И голос у него был самый обыкновенный. Не торжественный, не особенно грустный, не этакий радостный голосочек. Нормальный голос.

А Флоелла вцепилась в какую-то фотографию и ужасно долго на нее смотрела.

А потом вдруг сказала:

— Я сама тогда больше всего хотела умереть.

И заревела. И у Папочки тоже текли по носу слезы.

Стэн стоял и не знал, что ему делать. Она ведь не плачет. Даже когда ударится ужасно сильно. А Папочка, если у него заметят слезинку, всегда объясняет, что это от холода или что-то попало в глаза…

И тут Стэну показалось, что пустота от них отодвинулась. Стало можно жить. А потом они переехали — попрощались с маминым домом. Не забыли его, нет, конечно, просто он стал для них ПРОШЛЫМ.

Стэн долго выискивал подходящее место для мишени. Флоелла залезла на стул, а он снизу кричал ей: «Туда! Нет чуть-чуть передвинь». А потом они по очереди кидали, и Папочка их ужасно смешил, и Флоелла все время хихикала, и они опять достали фотографии и долго-долго смотрели.

Папочка сказал, что им надо выбрать какую-нибудь мамину фотографию и поставить ее на камин.

И они целый час препирались и даже немножко поссорились, а потом помирились и решили, что самая лучшая — та, где на маме купальник в цветочек, а они сидят у нее на руках оба в отличных желтых соломенных шляпах.
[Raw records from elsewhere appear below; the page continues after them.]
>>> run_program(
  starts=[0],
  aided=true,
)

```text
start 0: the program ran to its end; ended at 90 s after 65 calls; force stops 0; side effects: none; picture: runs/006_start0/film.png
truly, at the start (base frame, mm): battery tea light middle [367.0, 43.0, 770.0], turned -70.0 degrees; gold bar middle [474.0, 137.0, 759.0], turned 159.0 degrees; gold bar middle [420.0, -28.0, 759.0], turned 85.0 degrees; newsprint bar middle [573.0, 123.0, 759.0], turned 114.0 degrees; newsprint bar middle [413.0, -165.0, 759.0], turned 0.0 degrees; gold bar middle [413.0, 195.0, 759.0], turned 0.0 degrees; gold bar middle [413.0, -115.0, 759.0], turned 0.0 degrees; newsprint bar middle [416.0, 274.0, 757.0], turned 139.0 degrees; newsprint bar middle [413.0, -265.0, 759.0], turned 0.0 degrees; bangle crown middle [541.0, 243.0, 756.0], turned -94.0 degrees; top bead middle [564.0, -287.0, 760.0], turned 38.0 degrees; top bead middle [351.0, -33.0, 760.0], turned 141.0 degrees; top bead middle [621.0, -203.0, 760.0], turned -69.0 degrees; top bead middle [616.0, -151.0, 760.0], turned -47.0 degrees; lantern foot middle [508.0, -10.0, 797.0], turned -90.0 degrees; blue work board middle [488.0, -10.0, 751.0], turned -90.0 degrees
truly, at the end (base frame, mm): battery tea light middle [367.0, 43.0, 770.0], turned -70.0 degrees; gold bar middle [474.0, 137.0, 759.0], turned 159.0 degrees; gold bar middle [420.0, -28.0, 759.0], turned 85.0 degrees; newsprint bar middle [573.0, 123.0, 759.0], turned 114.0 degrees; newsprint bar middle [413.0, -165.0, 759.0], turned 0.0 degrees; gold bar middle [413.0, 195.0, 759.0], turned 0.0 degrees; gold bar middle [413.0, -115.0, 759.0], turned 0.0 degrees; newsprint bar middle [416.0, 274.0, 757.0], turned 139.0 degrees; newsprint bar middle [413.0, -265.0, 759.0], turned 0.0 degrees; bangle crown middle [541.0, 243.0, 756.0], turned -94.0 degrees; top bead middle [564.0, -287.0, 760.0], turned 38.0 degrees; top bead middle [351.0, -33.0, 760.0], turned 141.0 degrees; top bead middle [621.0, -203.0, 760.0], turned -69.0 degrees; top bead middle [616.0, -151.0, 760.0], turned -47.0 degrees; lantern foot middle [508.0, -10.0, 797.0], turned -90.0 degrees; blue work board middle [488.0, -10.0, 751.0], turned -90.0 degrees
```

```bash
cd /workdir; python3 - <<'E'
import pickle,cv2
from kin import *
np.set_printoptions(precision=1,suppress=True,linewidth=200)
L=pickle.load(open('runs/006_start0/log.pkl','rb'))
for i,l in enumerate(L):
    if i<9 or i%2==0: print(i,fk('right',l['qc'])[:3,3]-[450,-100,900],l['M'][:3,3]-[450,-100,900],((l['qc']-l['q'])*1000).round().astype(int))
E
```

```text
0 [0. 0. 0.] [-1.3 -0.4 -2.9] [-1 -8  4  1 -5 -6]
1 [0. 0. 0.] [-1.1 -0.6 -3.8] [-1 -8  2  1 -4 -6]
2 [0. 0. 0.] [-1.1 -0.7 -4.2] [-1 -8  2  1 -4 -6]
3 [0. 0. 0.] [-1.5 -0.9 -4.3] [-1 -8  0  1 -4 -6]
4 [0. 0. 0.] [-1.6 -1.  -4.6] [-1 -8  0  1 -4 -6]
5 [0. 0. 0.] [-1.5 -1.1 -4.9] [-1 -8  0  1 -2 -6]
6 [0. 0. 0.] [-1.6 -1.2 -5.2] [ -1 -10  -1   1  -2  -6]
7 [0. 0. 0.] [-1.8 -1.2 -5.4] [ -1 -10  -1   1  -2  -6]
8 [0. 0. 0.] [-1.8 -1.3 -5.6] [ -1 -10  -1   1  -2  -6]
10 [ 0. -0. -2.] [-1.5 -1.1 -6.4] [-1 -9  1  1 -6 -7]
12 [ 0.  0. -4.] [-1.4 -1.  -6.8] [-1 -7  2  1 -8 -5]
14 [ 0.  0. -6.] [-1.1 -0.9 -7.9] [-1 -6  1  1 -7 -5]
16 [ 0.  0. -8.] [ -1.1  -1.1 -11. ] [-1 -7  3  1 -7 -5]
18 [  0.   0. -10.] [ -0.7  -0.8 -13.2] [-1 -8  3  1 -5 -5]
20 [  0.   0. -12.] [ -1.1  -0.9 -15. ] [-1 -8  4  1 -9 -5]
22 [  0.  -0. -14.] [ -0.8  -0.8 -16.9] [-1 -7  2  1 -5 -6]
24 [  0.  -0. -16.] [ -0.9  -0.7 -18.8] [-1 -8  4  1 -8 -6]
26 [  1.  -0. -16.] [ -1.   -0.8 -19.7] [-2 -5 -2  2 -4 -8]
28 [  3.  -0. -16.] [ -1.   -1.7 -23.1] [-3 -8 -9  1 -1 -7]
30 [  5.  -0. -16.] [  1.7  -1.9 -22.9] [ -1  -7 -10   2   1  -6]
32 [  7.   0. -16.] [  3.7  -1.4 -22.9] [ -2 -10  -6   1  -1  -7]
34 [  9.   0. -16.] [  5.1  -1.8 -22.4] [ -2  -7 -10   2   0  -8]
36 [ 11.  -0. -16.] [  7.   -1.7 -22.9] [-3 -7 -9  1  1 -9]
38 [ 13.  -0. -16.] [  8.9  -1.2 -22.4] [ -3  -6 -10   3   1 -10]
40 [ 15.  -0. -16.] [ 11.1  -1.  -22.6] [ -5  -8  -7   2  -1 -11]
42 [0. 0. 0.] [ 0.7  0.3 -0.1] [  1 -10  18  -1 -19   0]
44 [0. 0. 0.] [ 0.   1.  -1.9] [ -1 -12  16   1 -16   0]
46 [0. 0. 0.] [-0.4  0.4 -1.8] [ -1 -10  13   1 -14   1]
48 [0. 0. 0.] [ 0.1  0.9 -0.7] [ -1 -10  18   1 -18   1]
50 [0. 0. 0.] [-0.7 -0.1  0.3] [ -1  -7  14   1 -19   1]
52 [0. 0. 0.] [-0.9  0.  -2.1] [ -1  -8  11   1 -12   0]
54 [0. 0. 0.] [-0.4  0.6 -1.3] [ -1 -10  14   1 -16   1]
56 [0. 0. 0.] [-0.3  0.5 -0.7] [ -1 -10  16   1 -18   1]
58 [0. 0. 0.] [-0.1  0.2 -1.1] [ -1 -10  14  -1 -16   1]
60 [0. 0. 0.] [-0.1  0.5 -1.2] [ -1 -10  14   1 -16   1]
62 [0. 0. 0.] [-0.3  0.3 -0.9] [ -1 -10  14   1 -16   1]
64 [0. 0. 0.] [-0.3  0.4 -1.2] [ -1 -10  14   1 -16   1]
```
Потом Папочка запихнул в сковородку три огромные сардельки, и они шипели и плевались маслом. А когда сардельки стали коричневыми и хрустящими, Папочка отнес сковородку на стол, и они съели все, до последней капельки.

Вечер был просто прекрасный, и все было так хорошо, пока… пока кто-то не включил телевизор.